Podobnie jak w maju tracili zarówno posiadacze jednostek funduszy akcji czy mieszanych, jak i m.in. dłużnych krajowych. Z produktów najbardziej agresywnych na największym minusie są fundusze akcji amerykańskich. Ich średnia czerwcowa strata liczona w dolarach to 4,9 proc. Czerwcowe osłabienie złotego pozwoliło zmniejszyć stratę klientów, którzy inwestują w polskiej walucie – do 2,7 proc. A posiadaczom jednostek niektórych funduszy obligacji zagranicznych pozwoliło zarobić prawie 3 proc.
Druga od końca jest grupa popularnych funduszy otwartych, czyli akcji polskich uniwersalnych (bez funduszy małych i średnich spółek), w której przeciętny wynik to -4,8 proc. Najlepszy w czerwcu był Idea Akcji, który stracił 1,3 proc. Najsłabszy Skarbiec Akcja spadł o 6,8 proc.
W skali całego I półrocza Skarbiec Akcja też został zepchnięty na sam koniec tabeli, jest 5,7 proc. pod kreską. Na drugim biegunie znalazł się tu Allianz Akcji Plus z wynikiem 13,7 proc. Głównie za sprawą zysków w II kwartale, gdy indeksy giełdowe traciły. – Udało się to dzięki aktywnej polityce inwestycyjnej, zmiennej alokacji aktywów, efektywnemu hedgingowi. Również dobór spółek był poprawny – komentuje Marek Mikuć, wiceprezes Allianz TFI.
Dwucyfrowe stopy zwrotu w I półroczu wypracowały jeszcze Quercus Agresywny (12,6 proc.) oraz Idea Akcji (10,6 proc.). – Od początku działania funduszu stawiamy przede wszystkim na mniejsze i średnie spółki. Z reguły w długim okresie zachowują się one lepiej od blue chips – tłumaczy Sebastian Buczek, prezes Quercus TFI.

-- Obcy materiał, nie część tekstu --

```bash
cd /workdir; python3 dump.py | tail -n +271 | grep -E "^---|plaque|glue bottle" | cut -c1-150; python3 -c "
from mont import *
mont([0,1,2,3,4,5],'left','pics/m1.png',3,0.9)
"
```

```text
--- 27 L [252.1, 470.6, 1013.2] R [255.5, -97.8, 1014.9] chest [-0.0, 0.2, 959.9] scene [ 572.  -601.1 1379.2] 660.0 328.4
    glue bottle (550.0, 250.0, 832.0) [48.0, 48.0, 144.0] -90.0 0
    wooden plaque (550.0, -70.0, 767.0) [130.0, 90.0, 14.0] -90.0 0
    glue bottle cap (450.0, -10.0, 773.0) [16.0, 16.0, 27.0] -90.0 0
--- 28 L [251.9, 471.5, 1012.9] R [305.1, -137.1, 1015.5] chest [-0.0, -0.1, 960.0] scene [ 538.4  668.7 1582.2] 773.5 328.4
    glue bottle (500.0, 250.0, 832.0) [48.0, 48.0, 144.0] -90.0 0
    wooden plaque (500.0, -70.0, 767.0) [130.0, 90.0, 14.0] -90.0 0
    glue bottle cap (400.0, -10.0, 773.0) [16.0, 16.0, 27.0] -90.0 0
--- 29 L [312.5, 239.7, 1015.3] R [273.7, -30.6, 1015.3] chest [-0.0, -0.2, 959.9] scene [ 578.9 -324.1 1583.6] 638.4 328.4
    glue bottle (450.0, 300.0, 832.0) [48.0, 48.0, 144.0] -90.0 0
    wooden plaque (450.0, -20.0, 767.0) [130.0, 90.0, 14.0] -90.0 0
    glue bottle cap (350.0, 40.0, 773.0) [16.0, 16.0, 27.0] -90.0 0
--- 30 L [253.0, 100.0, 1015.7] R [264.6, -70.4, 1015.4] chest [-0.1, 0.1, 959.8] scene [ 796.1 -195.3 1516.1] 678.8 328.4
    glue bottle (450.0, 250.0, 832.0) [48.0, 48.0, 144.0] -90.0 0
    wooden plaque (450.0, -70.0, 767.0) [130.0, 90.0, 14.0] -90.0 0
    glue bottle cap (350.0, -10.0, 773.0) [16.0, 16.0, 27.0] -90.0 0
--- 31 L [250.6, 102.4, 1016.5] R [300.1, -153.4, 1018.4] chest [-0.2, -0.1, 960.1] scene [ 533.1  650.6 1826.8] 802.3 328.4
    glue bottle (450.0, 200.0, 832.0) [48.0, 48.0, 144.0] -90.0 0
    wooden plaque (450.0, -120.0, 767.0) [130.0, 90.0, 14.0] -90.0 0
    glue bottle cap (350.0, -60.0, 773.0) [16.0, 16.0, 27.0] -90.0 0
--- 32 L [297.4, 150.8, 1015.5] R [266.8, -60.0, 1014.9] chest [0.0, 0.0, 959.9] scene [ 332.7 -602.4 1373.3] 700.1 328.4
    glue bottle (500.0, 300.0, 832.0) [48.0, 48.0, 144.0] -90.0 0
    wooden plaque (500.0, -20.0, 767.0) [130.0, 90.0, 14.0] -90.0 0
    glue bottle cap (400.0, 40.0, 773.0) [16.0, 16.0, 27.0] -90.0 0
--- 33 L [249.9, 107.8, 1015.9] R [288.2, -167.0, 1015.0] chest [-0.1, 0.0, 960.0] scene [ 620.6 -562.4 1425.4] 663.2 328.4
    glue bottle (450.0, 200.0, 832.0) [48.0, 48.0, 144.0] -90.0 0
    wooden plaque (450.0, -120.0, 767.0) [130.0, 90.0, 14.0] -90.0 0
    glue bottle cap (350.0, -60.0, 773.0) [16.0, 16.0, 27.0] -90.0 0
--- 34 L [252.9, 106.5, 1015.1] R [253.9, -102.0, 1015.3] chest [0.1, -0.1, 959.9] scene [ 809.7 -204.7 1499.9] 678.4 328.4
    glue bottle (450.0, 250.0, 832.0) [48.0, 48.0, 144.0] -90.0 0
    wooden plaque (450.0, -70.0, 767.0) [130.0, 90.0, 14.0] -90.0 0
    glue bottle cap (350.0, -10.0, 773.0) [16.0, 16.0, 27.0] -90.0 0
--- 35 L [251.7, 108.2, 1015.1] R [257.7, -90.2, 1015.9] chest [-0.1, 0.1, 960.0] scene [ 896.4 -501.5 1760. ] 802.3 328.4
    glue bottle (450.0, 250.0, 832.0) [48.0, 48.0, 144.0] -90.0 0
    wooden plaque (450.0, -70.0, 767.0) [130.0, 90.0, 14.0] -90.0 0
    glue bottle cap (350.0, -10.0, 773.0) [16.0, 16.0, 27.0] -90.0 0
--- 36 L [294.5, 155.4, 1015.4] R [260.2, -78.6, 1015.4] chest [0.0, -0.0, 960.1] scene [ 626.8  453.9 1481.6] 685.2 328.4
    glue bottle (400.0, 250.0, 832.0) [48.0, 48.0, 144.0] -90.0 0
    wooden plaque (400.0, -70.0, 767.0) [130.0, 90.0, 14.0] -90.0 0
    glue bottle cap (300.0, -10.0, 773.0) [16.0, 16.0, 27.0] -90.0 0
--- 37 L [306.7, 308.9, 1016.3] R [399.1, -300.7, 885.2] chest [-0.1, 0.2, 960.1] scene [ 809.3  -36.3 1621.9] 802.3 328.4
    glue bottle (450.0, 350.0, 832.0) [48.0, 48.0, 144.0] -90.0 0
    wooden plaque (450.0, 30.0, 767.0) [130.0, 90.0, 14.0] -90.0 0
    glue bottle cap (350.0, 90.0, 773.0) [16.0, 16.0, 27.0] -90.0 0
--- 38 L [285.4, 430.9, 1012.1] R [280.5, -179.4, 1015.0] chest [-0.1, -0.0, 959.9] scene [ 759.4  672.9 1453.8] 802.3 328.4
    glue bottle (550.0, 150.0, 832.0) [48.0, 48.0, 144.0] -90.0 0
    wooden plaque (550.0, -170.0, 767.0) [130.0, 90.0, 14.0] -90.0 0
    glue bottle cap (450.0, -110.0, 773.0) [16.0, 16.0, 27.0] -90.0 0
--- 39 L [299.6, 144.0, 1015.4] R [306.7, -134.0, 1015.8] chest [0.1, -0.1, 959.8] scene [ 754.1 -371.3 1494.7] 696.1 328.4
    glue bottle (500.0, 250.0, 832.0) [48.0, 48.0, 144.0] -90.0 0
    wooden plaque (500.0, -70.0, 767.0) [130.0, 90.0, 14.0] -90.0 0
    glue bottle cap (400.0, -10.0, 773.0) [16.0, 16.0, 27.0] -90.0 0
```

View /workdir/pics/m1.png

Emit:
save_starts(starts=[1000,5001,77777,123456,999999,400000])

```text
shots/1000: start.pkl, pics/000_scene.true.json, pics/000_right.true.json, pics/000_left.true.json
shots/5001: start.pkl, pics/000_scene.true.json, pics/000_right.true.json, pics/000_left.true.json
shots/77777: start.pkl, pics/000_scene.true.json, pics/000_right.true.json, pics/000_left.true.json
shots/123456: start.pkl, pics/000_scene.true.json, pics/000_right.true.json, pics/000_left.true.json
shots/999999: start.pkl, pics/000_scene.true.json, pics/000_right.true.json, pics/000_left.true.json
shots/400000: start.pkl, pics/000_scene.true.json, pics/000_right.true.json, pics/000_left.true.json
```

Czy II półrocze przyniesie zyski z funduszy akcji? – Rynki powinny odpocząć po minihossie. Na akcjach będzie można zarobić prawdopodobnie dopiero pod koniec roku – twierdzi Buczek. – Oczekujemy zmiennej koniunktury w II półroczu – mówi z kolei Mikuć. – Na takie warunki rynkowe najbardziej odpowiednie są fundusze absolutnej stopy zwrotu i aktywnej alokacji – podkreśla.